Preterm birth is a problem everywhere, in low- and high-income countries, and it is getting worse. In 2010, about 15 million babies—just over 10% of live births worldwide—were born preterm. More than 1 million of these babies died, most of them in low-income countries where advanced newborn care is less available. The preterm babies who survive can face serious health problems, including cerebral palsy, intellectual impairment, chronic lung disease, and vision and hearing loss.
Unfortunately, it can be difficult in lower-income settings to determine if a baby is being born pre-term, because it can be difficult to pinpoint a fetus’s gestational age—that is, how much time has passed since conception. With better information about gestational age, health workers can take steps during pregnancy, during labor, and after birth to make sure babies stay alive and healthy.
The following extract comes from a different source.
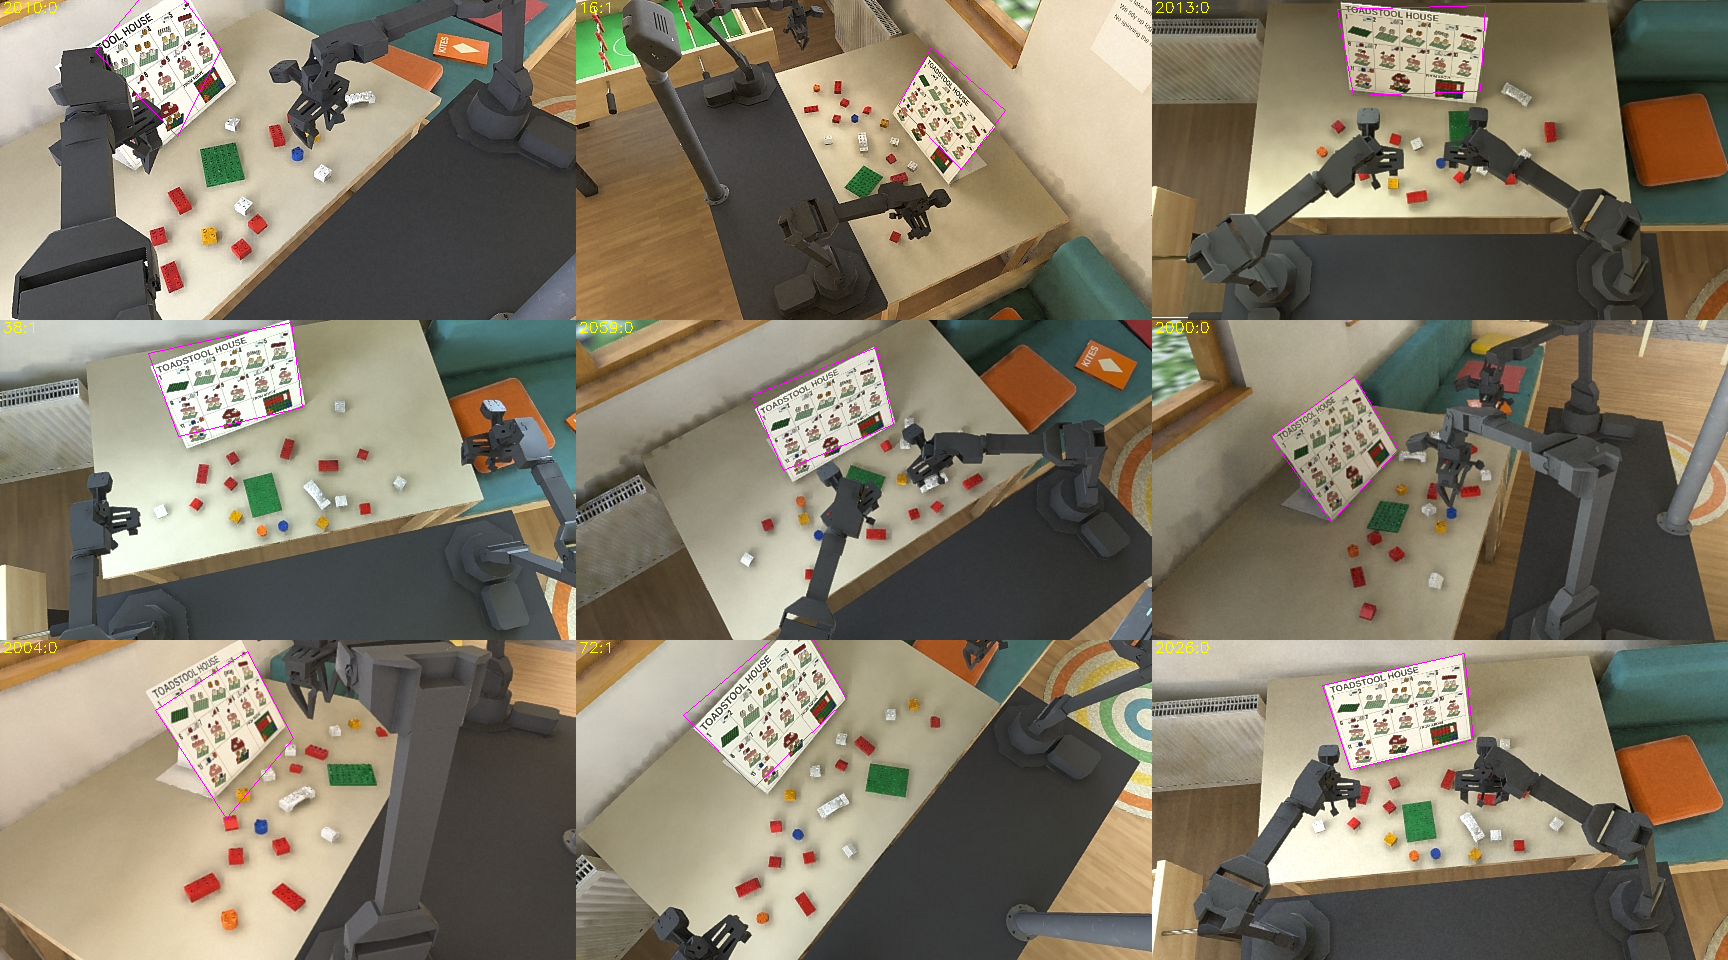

Through a multidisciplinary comparison and contrast of analytic methods using longitudinal study data, Ki was able to evaluate how to improve on existing clinical practice for obtaining gestational age to identify preterm kids in LMIC. The most accurate tool used in standard high-income countries’ clinical practice has been to measure gestational age during early ultrasound. Early ultrasound measurement of crown-rump length provides a reliable estimate of gestational age, but later in pregnancy, fetuses tend to vary more in size, and so crown-rump length provides a less reliable estimate. Ki’s work starts to translate HIC practices to LMIC settings to get to more timely interventions to LMIC pre-term babies.
With better information about gestational age, health workers can make sure babies stay alive and healthy.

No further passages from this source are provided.